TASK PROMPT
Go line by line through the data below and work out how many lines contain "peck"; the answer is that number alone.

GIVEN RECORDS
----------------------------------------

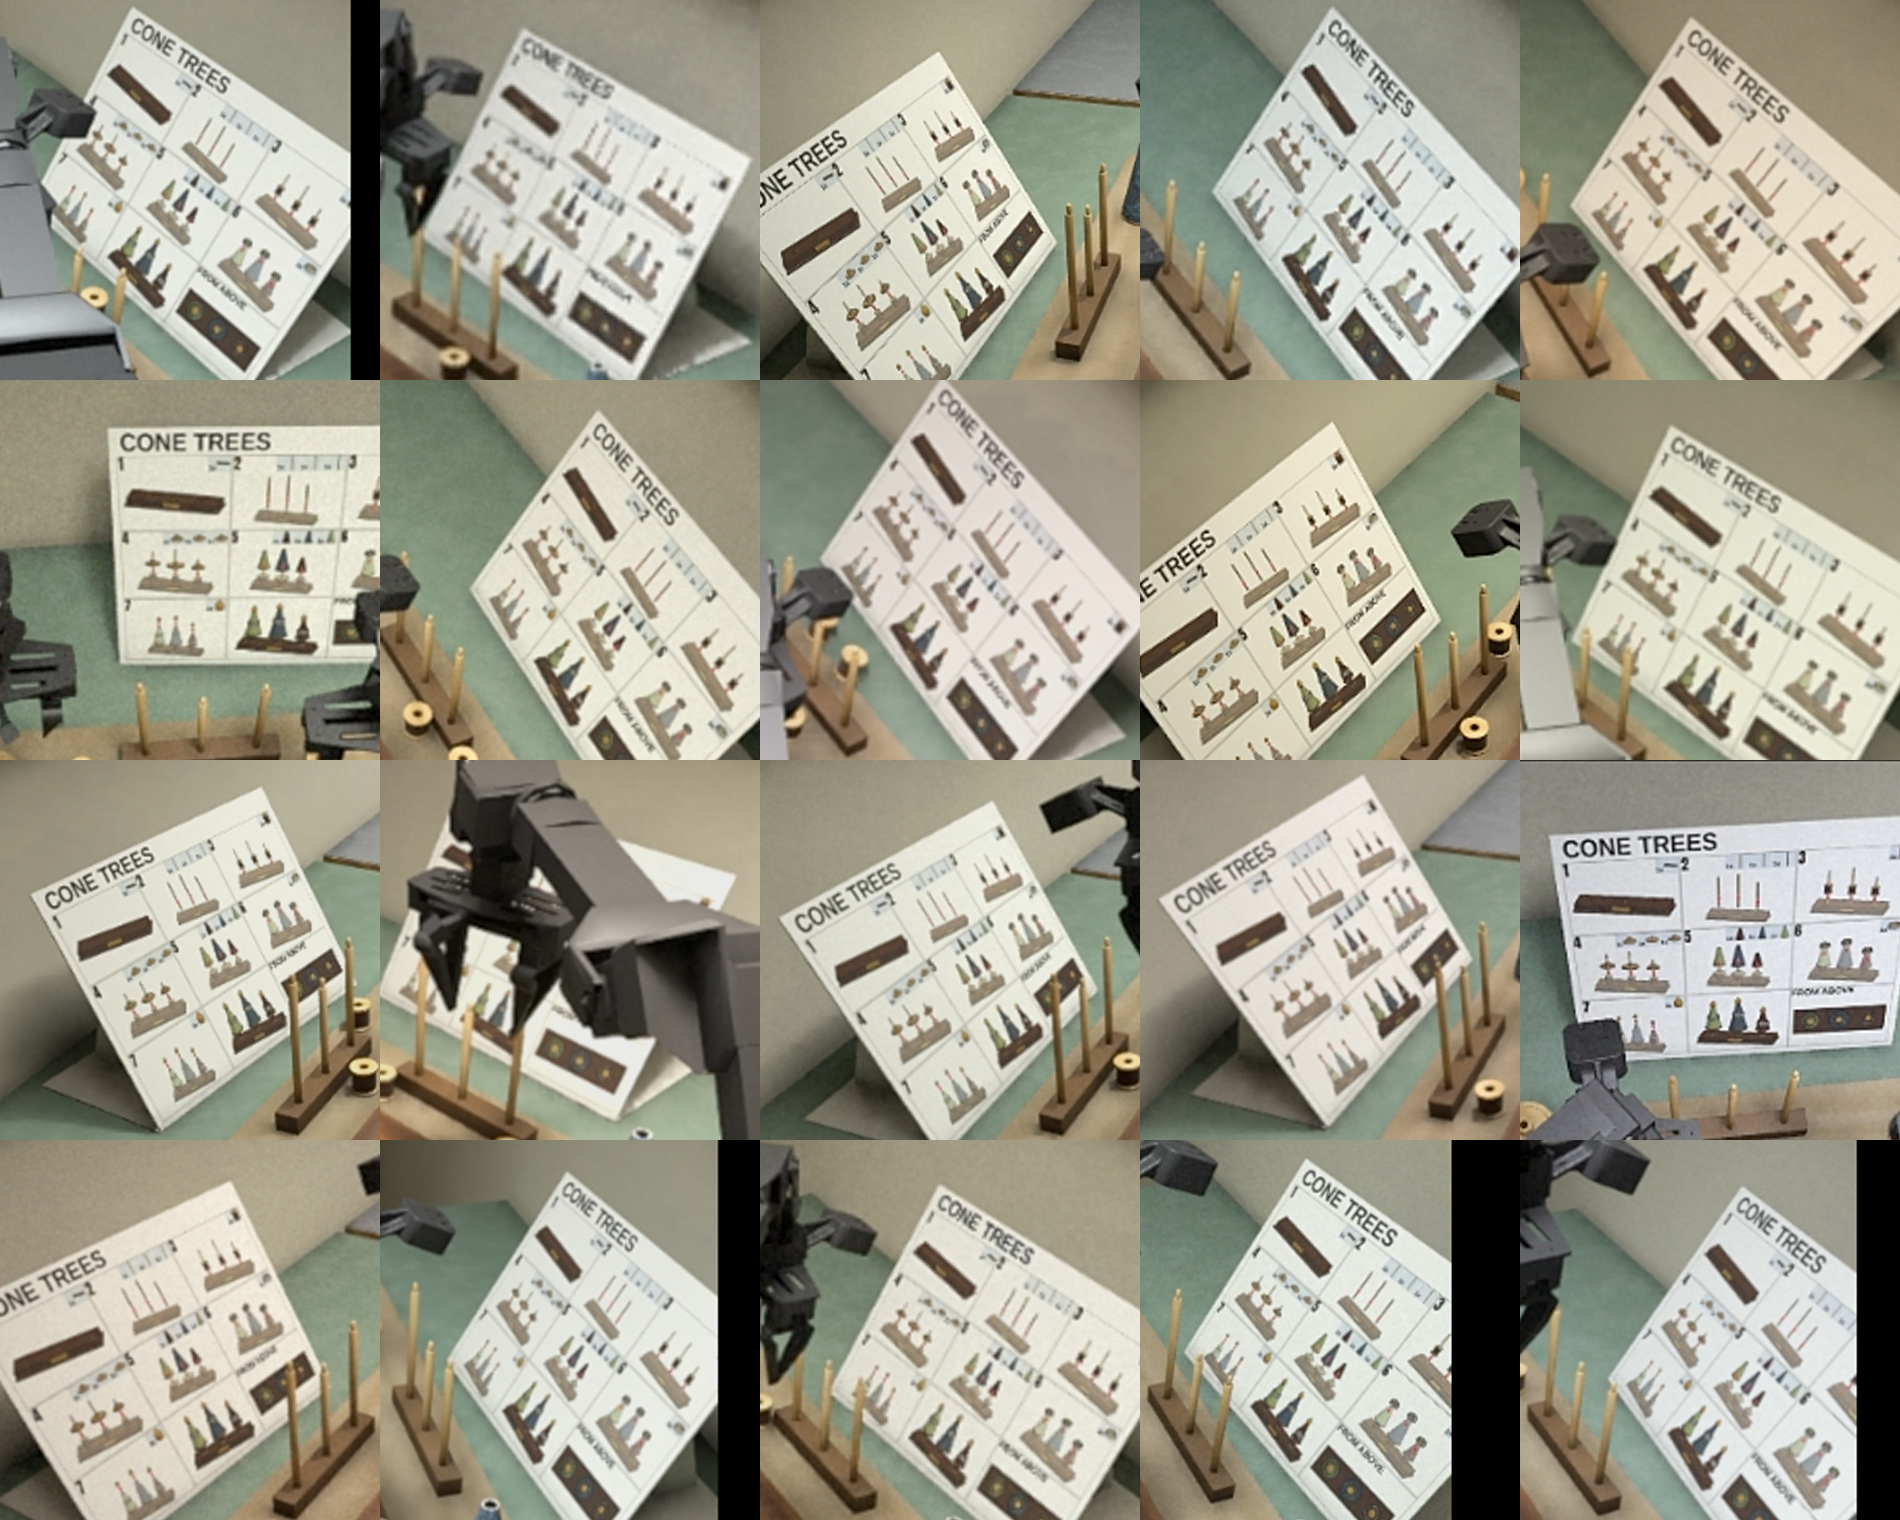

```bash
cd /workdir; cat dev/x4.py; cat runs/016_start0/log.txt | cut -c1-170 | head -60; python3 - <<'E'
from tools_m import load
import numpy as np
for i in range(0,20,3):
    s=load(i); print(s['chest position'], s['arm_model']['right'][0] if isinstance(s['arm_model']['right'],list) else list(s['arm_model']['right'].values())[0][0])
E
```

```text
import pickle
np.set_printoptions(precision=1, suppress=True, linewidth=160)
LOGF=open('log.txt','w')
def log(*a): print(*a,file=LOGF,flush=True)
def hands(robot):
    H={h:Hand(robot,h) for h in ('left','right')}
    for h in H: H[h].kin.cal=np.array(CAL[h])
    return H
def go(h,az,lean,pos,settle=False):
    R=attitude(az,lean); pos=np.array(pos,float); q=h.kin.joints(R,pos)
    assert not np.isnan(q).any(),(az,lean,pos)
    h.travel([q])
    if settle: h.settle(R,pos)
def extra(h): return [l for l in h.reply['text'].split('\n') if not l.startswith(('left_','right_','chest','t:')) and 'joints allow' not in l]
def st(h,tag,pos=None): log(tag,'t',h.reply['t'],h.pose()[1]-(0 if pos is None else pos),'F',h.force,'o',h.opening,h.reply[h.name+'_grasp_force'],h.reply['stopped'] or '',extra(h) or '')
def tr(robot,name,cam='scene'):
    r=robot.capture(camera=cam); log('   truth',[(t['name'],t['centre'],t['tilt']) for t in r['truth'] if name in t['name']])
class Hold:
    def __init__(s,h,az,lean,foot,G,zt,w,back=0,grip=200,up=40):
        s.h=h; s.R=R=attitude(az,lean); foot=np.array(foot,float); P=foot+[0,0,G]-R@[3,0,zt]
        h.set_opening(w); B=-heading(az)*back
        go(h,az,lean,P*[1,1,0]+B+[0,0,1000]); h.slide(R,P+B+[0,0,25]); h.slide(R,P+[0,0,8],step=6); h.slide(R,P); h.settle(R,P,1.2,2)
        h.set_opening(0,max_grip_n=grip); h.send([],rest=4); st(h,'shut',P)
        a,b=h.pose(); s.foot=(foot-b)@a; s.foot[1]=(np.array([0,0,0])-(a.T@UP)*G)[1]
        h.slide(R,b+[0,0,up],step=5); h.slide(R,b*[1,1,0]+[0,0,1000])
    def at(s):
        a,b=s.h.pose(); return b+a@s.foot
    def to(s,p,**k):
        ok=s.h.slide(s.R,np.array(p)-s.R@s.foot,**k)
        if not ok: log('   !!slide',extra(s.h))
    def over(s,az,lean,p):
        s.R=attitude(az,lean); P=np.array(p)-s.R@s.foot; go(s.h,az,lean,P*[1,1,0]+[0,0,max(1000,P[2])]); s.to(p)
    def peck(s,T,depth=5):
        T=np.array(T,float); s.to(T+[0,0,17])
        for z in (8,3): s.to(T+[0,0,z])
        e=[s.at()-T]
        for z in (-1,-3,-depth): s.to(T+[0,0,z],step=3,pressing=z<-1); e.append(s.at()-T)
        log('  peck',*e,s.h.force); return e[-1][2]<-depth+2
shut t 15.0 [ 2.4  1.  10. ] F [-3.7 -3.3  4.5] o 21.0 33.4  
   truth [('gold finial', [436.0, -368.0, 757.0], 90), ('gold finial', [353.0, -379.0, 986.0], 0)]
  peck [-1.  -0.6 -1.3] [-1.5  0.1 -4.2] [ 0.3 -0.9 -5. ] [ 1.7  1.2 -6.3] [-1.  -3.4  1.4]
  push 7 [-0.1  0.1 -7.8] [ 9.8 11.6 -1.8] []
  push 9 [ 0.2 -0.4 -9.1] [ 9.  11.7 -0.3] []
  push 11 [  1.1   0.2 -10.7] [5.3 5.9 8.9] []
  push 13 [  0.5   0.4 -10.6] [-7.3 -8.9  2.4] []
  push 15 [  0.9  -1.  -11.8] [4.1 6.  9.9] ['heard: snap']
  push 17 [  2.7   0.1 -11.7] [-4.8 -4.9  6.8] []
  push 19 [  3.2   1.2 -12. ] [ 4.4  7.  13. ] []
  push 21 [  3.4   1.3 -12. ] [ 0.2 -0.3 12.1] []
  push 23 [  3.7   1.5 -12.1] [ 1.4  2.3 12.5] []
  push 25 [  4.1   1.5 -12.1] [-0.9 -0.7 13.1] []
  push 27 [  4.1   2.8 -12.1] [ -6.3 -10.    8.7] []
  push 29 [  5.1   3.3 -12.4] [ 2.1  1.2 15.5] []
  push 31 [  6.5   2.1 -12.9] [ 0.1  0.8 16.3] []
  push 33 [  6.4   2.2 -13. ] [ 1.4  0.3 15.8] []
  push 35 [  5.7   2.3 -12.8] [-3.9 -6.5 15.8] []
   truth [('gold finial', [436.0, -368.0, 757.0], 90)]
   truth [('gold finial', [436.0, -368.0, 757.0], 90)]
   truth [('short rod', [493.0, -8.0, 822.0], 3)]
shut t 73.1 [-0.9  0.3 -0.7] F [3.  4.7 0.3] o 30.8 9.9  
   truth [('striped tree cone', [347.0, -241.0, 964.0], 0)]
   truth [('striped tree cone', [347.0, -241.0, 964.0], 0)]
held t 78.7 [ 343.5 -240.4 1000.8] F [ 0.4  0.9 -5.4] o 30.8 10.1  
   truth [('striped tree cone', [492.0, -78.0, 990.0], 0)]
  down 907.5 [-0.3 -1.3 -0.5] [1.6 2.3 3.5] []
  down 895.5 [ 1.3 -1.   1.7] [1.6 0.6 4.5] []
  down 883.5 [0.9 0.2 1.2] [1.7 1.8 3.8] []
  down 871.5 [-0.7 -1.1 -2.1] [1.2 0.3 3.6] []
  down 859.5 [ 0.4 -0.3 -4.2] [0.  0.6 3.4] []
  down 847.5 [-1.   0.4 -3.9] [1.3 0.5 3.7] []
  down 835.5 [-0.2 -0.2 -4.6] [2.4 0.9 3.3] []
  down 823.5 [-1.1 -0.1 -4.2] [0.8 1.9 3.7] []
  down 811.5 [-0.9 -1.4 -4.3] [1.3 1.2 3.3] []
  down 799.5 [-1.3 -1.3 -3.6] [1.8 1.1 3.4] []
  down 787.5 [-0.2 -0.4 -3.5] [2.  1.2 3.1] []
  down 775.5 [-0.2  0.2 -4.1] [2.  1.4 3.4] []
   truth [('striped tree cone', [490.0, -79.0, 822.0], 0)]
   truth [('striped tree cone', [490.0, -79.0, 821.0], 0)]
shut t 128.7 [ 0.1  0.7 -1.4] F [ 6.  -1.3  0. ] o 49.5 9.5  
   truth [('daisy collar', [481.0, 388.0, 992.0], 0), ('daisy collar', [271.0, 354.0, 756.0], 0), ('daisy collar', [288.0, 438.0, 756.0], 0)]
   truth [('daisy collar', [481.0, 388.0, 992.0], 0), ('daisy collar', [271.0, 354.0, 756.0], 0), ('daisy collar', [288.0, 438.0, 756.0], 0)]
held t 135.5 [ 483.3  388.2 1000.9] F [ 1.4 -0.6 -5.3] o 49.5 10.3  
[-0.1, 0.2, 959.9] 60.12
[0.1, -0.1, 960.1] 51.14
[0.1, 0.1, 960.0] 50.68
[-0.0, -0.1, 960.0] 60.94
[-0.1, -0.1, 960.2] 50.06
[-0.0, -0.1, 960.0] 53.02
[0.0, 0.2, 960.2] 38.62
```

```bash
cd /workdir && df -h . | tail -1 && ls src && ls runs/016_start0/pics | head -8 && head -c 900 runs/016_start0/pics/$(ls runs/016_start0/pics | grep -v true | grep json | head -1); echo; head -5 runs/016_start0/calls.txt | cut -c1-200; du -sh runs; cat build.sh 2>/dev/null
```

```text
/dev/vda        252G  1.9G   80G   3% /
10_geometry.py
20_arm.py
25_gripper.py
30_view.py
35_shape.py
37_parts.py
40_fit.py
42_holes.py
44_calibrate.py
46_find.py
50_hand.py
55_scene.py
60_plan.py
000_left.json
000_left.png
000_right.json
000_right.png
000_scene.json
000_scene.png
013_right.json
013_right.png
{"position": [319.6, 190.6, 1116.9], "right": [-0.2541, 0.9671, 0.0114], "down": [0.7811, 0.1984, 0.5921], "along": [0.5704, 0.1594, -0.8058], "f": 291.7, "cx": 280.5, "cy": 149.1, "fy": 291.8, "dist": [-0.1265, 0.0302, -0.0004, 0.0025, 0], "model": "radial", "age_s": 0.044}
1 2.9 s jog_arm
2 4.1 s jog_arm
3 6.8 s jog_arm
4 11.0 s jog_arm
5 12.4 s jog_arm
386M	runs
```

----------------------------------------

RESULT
3